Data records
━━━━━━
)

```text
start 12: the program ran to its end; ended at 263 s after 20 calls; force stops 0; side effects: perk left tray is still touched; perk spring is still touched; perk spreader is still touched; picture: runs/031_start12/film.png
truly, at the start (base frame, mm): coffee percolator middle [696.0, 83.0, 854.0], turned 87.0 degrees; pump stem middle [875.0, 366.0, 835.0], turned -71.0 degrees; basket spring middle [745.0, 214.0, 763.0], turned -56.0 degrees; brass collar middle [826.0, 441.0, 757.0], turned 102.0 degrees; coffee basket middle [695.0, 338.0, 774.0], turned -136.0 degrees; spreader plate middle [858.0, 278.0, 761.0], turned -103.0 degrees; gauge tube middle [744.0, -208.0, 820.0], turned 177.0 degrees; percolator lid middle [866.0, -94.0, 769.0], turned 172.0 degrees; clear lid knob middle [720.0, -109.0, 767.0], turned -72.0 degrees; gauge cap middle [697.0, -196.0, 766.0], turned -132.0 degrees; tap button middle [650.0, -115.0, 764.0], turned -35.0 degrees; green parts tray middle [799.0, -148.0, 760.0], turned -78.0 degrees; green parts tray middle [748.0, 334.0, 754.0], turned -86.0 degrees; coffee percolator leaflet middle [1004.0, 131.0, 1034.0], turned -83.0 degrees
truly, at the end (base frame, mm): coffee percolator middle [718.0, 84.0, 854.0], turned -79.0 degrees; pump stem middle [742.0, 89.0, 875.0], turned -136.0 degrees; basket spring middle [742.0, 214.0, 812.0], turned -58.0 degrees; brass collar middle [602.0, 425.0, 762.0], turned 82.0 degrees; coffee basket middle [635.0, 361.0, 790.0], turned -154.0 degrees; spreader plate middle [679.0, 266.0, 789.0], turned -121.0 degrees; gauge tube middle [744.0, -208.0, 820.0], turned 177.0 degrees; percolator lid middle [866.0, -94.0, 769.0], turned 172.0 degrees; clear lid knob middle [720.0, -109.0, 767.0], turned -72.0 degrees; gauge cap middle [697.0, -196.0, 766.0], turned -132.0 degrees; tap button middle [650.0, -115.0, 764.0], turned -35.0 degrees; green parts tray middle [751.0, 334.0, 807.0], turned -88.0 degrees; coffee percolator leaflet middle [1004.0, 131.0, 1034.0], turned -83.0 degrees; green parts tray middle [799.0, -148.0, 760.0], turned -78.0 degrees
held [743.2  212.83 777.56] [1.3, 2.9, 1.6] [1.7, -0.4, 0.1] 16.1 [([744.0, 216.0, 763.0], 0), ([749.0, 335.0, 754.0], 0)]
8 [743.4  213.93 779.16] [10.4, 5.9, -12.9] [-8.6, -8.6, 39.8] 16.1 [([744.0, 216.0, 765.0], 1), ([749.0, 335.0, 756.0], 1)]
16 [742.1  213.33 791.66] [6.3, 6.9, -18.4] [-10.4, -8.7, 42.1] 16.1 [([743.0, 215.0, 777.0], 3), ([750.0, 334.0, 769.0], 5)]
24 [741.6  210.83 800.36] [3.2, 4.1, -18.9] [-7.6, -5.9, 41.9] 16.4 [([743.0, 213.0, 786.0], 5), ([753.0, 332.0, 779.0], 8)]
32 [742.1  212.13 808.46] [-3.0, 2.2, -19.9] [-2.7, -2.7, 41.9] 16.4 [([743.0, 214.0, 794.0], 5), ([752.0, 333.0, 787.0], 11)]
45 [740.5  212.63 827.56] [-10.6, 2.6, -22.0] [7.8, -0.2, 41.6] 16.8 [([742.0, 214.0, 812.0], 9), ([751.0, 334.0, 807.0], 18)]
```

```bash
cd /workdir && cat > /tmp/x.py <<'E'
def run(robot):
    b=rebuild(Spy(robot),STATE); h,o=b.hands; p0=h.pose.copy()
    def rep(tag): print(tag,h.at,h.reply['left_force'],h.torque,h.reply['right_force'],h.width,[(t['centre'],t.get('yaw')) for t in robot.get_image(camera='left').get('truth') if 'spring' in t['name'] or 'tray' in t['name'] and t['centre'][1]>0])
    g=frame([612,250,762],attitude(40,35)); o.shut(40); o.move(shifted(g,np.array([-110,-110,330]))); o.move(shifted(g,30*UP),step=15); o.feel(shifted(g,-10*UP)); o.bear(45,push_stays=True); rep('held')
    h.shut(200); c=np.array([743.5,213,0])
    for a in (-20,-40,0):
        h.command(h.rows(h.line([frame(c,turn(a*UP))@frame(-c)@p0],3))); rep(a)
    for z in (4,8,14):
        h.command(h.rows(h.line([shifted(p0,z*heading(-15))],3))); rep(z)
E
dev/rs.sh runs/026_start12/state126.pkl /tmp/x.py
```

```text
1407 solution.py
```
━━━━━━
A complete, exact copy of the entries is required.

)

```text
start 12: the program ran to its end; ended at 263 s after 20 calls; force stops 0; side effects: perk left tray is still touched; perk spring is still touched; perk spreader is still touched; picture: runs/031_start12/film.png
truly, at the start (base frame, mm): coffee percolator middle [696.0, 83.0, 854.0], turned 87.0 degrees; pump stem middle [875.0, 366.0, 835.0], turned -71.0 degrees; basket spring middle [745.0, 214.0, 763.0], turned -56.0 degrees; brass collar middle [826.0, 441.0, 757.0], turned 102.0 degrees; coffee basket middle [695.0, 338.0, 774.0], turned -136.0 degrees; spreader plate middle [858.0, 278.0, 761.0], turned -103.0 degrees; gauge tube middle [744.0, -208.0, 820.0], turned 177.0 degrees; percolator lid middle [866.0, -94.0, 769.0], turned 172.0 degrees; clear lid knob middle [720.0, -109.0, 767.0], turned -72.0 degrees; gauge cap middle [697.0, -196.0, 766.0], turned -132.0 degrees; tap button middle [650.0, -115.0, 764.0], turned -35.0 degrees; green parts tray middle [799.0, -148.0, 760.0], turned -78.0 degrees; green parts tray middle [748.0, 334.0, 754.0], turned -86.0 degrees; coffee percolator leaflet middle [1004.0, 131.0, 1034.0], turned -83.0 degrees
truly, at the end (base frame, mm): coffee percolator middle [718.0, 84.0, 854.0], turned -79.0 degrees; pump stem middle [742.0, 89.0, 875.0], turned -136.0 degrees; basket spring middle [742.0, 214.0, 812.0], turned -58.0 degrees; brass collar middle [602.0, 425.0, 762.0], turned 82.0 degrees; coffee basket middle [635.0, 361.0, 790.0], turned -154.0 degrees; spreader plate middle [679.0, 266.0, 789.0], turned -121.0 degrees; gauge tube middle [744.0, -208.0, 820.0], turned 177.0 degrees; percolator lid middle [866.0, -94.0, 769.0], turned 172.0 degrees; clear lid knob middle [720.0, -109.0, 767.0], turned -72.0 degrees; gauge cap middle [697.0, -196.0, 766.0], turned -132.0 degrees; tap button middle [650.0, -115.0, 764.0], turned -35.0 degrees; green parts tray middle [751.0, 334.0, 807.0], turned -88.0 degrees; coffee percolator leaflet middle [1004.0, 131.0, 1034.0], turned -83.0 degrees; green parts tray middle [799.0, -148.0, 760.0], turned -78.0 degrees
held [743.2  212.83 777.56] [1.3, 2.9, 1.6] [1.7, -0.4, 0.1] 16.1 [([744.0, 216.0, 763.0], 0), ([749.0, 335.0, 754.0], 0)]
8 [743.4  213.93 779.16] [10.4, 5.9, -12.9] [-8.6, -8.6, 39.8] 16.1 [([744.0, 216.0, 765.0], 1), ([749.0, 335.0, 756.0], 1)]
16 [742.1  213.33 791.66] [6.3, 6.9, -18.4] [-10.4, -8.7, 42.1] 16.1 [([743.0, 215.0, 777.0], 3), ([750.0, 334.0, 769.0], 5)]
24 [741.6  210.83 800.36] [3.2, 4.1, -18.9] [-7.6, -5.9, 41.9] 16.4 [([743.0, 213.0, 786.0], 5), ([753.0, 332.0, 779.0], 8)]
32 [742.1  212.13 808.46] [-3.0, 2.2, -19.9] [-2.7, -2.7, 41.9] 16.4 [([743.0, 214.0, 794.0], 5), ([752.0, 333.0, 787.0], 11)]
45 [740.5  212.63 827.56] [-10.6, 2.6, -22.0] [7.8, -0.2, 41.6] 16.8 [([742.0, 214.0, 812.0], 9), ([751.0, 334.0, 807.0], 18)]
```

```bash
cd /workdir && cat > /tmp/x.py <<'E'
def run(robot):
    b=rebuild(Spy(robot),STATE); h,o=b.hands; p0=h.pose.copy()
    def rep(tag): print(tag,h.at,h.reply['left_force'],h.torque,h.reply['right_force'],h.width,[(t['centre'],t.get('yaw')) for t in robot.get_image(camera='left').get('truth') if 'spring' in t['name'] or 'tray' in t['name'] and t['centre'][1]>0])
    g=frame([612,250,762],attitude(40,35)); o.shut(40); o.move(shifted(g,np.array([-110,-110,330]))); o.move(shifted(g,30*UP),step=15); o.feel(shifted(g,-10*UP)); o.bear(45,push_stays=True); rep('held')
    h.shut(200); c=np.array([743.5,213,0])
    for a in (-20,-40,0):
        h.command(h.rows(h.line([frame(c,turn(a*UP))@frame(-c)@p0],3))); rep(a)
    for z in (4,8,14):
        h.command(h.rows(h.line([shifted(p0,z*heading(-15))],3))); rep(z)
E
dev/rs.sh runs/026_start12/state126.pkl /tmp/x.py
```

```text
1407 solution.py
```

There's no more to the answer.